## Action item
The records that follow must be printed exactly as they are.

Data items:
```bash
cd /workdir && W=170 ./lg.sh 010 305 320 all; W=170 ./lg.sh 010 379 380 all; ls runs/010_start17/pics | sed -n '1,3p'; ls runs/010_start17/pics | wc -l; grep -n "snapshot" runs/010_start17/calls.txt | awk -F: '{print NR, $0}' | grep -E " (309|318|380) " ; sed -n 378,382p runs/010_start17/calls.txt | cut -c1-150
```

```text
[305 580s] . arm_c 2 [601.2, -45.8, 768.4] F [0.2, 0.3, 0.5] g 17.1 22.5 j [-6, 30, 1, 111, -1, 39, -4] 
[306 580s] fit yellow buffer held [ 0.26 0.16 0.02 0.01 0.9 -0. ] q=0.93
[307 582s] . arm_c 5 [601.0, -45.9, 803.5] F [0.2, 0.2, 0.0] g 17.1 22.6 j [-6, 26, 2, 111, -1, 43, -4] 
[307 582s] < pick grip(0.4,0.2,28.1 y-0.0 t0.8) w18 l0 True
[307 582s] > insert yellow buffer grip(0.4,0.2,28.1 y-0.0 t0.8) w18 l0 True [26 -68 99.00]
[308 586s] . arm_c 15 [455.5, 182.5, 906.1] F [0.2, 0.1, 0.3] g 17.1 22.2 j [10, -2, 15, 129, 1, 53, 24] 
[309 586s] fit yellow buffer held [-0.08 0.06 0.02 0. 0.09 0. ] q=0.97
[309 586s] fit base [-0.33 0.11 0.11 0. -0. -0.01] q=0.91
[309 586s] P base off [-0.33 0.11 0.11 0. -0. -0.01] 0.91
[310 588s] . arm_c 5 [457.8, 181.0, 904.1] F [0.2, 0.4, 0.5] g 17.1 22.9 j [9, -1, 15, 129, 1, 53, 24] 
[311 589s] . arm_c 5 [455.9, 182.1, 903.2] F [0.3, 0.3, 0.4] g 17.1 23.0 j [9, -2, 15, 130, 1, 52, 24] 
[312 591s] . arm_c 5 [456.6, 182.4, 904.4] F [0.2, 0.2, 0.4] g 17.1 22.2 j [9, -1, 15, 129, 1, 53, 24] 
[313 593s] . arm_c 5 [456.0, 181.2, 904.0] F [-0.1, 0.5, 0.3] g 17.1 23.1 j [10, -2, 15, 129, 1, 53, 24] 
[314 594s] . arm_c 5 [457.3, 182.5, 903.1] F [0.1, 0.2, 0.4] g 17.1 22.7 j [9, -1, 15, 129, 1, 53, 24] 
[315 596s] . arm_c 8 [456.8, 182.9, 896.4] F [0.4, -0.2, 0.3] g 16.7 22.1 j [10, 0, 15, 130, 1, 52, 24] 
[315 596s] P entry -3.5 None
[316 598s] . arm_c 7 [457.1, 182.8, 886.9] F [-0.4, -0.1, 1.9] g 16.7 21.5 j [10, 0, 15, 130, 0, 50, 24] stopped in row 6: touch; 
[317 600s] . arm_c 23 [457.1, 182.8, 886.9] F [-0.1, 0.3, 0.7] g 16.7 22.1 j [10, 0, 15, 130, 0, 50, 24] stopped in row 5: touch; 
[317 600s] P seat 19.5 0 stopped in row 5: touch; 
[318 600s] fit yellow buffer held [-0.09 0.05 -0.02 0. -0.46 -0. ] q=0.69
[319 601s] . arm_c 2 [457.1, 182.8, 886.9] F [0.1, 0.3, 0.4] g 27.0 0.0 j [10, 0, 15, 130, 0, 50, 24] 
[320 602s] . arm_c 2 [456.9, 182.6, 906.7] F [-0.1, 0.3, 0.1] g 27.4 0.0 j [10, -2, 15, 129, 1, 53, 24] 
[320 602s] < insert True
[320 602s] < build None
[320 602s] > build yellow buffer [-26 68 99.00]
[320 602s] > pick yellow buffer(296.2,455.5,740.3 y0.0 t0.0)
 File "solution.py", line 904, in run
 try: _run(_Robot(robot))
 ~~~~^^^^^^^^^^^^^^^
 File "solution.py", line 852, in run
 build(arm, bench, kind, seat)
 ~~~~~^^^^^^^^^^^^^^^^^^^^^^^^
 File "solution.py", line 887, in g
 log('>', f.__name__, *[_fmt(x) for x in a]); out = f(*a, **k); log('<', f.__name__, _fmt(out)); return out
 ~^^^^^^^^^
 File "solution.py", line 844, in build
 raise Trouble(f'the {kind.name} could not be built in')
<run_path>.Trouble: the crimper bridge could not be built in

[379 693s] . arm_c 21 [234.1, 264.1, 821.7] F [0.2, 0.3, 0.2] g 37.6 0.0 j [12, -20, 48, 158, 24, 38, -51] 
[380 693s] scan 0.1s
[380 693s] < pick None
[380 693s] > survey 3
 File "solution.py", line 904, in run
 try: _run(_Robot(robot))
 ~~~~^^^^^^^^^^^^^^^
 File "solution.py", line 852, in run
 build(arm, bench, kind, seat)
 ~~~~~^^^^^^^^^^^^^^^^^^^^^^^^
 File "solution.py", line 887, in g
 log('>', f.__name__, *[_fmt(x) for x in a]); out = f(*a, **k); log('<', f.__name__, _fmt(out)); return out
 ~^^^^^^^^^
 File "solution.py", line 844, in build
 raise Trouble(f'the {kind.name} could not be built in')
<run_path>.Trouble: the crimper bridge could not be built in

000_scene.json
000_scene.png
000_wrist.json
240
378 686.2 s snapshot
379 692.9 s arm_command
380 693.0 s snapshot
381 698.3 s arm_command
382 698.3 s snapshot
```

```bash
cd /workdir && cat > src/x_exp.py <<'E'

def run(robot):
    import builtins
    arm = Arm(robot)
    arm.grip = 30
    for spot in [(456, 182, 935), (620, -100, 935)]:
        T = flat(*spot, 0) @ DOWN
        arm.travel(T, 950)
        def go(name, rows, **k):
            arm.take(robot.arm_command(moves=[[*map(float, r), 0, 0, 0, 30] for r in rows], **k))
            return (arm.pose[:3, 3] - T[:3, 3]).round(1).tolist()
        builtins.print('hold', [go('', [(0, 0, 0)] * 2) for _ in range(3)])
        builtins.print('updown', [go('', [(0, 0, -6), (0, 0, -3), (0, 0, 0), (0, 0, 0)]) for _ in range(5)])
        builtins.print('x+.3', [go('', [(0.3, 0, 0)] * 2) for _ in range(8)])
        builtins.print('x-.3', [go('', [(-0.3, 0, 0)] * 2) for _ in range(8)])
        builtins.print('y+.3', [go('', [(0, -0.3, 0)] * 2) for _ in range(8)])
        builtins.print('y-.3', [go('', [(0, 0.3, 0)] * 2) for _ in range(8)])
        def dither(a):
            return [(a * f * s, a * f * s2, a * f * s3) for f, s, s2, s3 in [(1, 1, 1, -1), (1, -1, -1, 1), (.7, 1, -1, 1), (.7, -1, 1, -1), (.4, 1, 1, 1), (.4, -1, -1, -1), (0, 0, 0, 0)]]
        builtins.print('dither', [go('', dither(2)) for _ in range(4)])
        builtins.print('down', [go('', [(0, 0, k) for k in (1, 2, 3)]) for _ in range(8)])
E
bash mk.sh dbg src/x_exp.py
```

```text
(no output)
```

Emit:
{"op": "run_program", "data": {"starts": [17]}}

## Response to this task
```bash
cd /workdir && W=170 ./lg.sh 010 305 320 all; W=170 ./lg.sh 010 379 380 all; ls runs/010_start17/pics | sed -n '1,3p'; ls runs/010_start17/pics | wc -l; grep -n "snapshot" runs/010_start17/calls.txt | awk -F: '{print NR, $0}' | grep -E " (309|318|380) " ; sed -n 378,382p runs/010_start17/calls.txt | cut -c1-150
```

```text
[305 580s] . arm_c 2 [601.2, -45.8, 768.4] F [0.2, 0.3, 0.5] g 17.1 22.5 j [-6, 30, 1, 111, -1, 39, -4] 
[306 580s] fit yellow buffer held [ 0.26 0.16 0.02 0.01 0.9 -0. ] q=0.93
[307 582s] . arm_c 5 [601.0, -45.9, 803.5] F [0.2, 0.2, 0.0] g 17.1 22.6 j [-6, 26, 2, 111, -1, 43, -4] 
[307 582s] < pick grip(0.4,0.2,28.1 y-0.0 t0.8) w18 l0 True
[307 582s] > insert yellow buffer grip(0.4,0.2,28.1 y-0.0 t0.8) w18 l0 True [26 -68 99.00]
[308 586s] . arm_c 15 [455.5, 182.5, 906.1] F [0.2, 0.1, 0.3] g 17.1 22.2 j [10, -2, 15, 129, 1, 53, 24] 
[309 586s] fit yellow buffer held [-0.08 0.06 0.02 0. 0.09 0. ] q=0.97
[309 586s] fit base [-0.33 0.11 0.11 0. -0. -0.01] q=0.91
[309 586s] P base off [-0.33 0.11 0.11 0. -0. -0.01] 0.91
[310 588s] . arm_c 5 [457.8, 181.0, 904.1] F [0.2, 0.4, 0.5] g 17.1 22.9 j [9, -1, 15, 129, 1, 53, 24] 
[311 589s] . arm_c 5 [455.9, 182.1, 903.2] F [0.3, 0.3, 0.4] g 17.1 23.0 j [9, -2, 15, 130, 1, 52, 24] 
[312 591s] . arm_c 5 [456.6, 182.4, 904.4] F [0.2, 0.2, 0.4] g 17.1 22.2 j [9, -1, 15, 129, 1, 53, 24] 
[313 593s] . arm_c 5 [456.0, 181.2, 904.0] F [-0.1, 0.5, 0.3] g 17.1 23.1 j [10, -2, 15, 129, 1, 53, 24] 
[314 594s] . arm_c 5 [457.3, 182.5, 903.1] F [0.1, 0.2, 0.4] g 17.1 22.7 j [9, -1, 15, 129, 1, 53, 24] 
[315 596s] . arm_c 8 [456.8, 182.9, 896.4] F [0.4, -0.2, 0.3] g 16.7 22.1 j [10, 0, 15, 130, 1, 52, 24] 
[315 596s] P entry -3.5 None
[316 598s] . arm_c 7 [457.1, 182.8, 886.9] F [-0.4, -0.1, 1.9] g 16.7 21.5 j [10, 0, 15, 130, 0, 50, 24] stopped in row 6: touch; 
[317 600s] . arm_c 23 [457.1, 182.8, 886.9] F [-0.1, 0.3, 0.7] g 16.7 22.1 j [10, 0, 15, 130, 0, 50, 24] stopped in row 5: touch; 
[317 600s] P seat 19.5 0 stopped in row 5: touch; 
[318 600s] fit yellow buffer held [-0.09 0.05 -0.02 0. -0.46 -0. ] q=0.69
[319 601s] . arm_c 2 [457.1, 182.8, 886.9] F [0.1, 0.3, 0.4] g 27.0 0.0 j [10, 0, 15, 130, 0, 50, 24] 
[320 602s] . arm_c 2 [456.9, 182.6, 906.7] F [-0.1, 0.3, 0.1] g 27.4 0.0 j [10, -2, 15, 129, 1, 53, 24] 
[320 602s] < insert True
[320 602s] < build None
[320 602s] > build yellow buffer [-26 68 99.00]
[320 602s] > pick yellow buffer(296.2,455.5,740.3 y0.0 t0.0)
 File "solution.py", line 904, in run
 try: _run(_Robot(robot))
 ~~~~^^^^^^^^^^^^^^^
 File "solution.py", line 852, in run
 build(arm, bench, kind, seat)
 ~~~~~^^^^^^^^^^^^^^^^^^^^^^^^
 File "solution.py", line 887, in g
 log('>', f.__name__, *[_fmt(x) for x in a]); out = f(*a, **k); log('<', f.__name__, _fmt(out)); return out
 ~^^^^^^^^^
 File "solution.py", line 844, in build
 raise Trouble(f'the {kind.name} could not be built in')
<run_path>.Trouble: the crimper bridge could not be built in

[379 693s] . arm_c 21 [234.1, 264.1, 821.7] F [0.2, 0.3, 0.2] g 37.6 0.0 j [12, -20, 48, 158, 24, 38, -51] 
[380 693s] scan 0.1s
[380 693s] < pick None
[380 693s] > survey 3
 File "solution.py", line 904, in run
 try: _run(_Robot(robot))
 ~~~~^^^^^^^^^^^^^^^
 File "solution.py", line 852, in run
 build(arm, bench, kind, seat)
 ~~~~~^^^^^^^^^^^^^^^^^^^^^^^^
 File "solution.py", line 887, in g
 log('>', f.__name__, *[_fmt(x) for x in a]); out = f(*a, **k); log('<', f.__name__, _fmt(out)); return out
 ~^^^^^^^^^
 File "solution.py", line 844, in build
 raise Trouble(f'the {kind.name} could not be built in')
<run_path>.Trouble: the crimper bridge could not be built in

000_scene.json
000_scene.png
000_wrist.json
240
378 686.2 s snapshot
379 692.9 s arm_command
380 693.0 s snapshot
381 698.3 s arm_command
382 698.3 s snapshot
```

```bash
cd /workdir && cat > src/x_exp.py <<'E'

def run(robot):
    import builtins
    arm = Arm(robot)
    arm.grip = 30
    for spot in [(456, 182, 935), (620, -100, 935)]:
        T = flat(*spot, 0) @ DOWN
        arm.travel(T, 950)
        def go(name, rows, **k):
            arm.take(robot.arm_command(moves=[[*map(float, r), 0, 0, 0, 30] for r in rows], **k))
            return (arm.pose[:3, 3] - T[:3, 3]).round(1).tolist()
        builtins.print('hold', [go('', [(0, 0, 0)] * 2) for _ in range(3)])
        builtins.print('updown', [go('', [(0, 0, -6), (0, 0, -3), (0, 0, 0), (0, 0, 0)]) for _ in range(5)])
        builtins.print('x+.3', [go('', [(0.3, 0, 0)] * 2) for _ in range(8)])
        builtins.print('x-.3', [go('', [(-0.3, 0, 0)] * 2) for _ in range(8)])
        builtins.print('y+.3', [go('', [(0, -0.3, 0)] * 2) for _ in range(8)])
        builtins.print('y-.3', [go('', [(0, 0.3, 0)] * 2) for _ in range(8)])
        def dither(a):
            return [(a * f * s, a * f * s2, a * f * s3) for f, s, s2, s3 in [(1, 1, 1, -1), (1, -1, -1, 1), (.7, 1, -1, 1), (.7, -1, 1, -1), (.4, 1, 1, 1), (.4, -1, -1, -1), (0, 0, 0, 0)]]
        builtins.print('dither', [go('', dither(2)) for _ in range(4)])
        builtins.print('down', [go('', [(0, 0, k) for k in (1, 2, 3)]) for _ in range(8)])
E
bash mk.sh dbg src/x_exp.py
```

```text
(no output)
```

Emit:
{"op": "run_program", "data": {"starts": [17]}}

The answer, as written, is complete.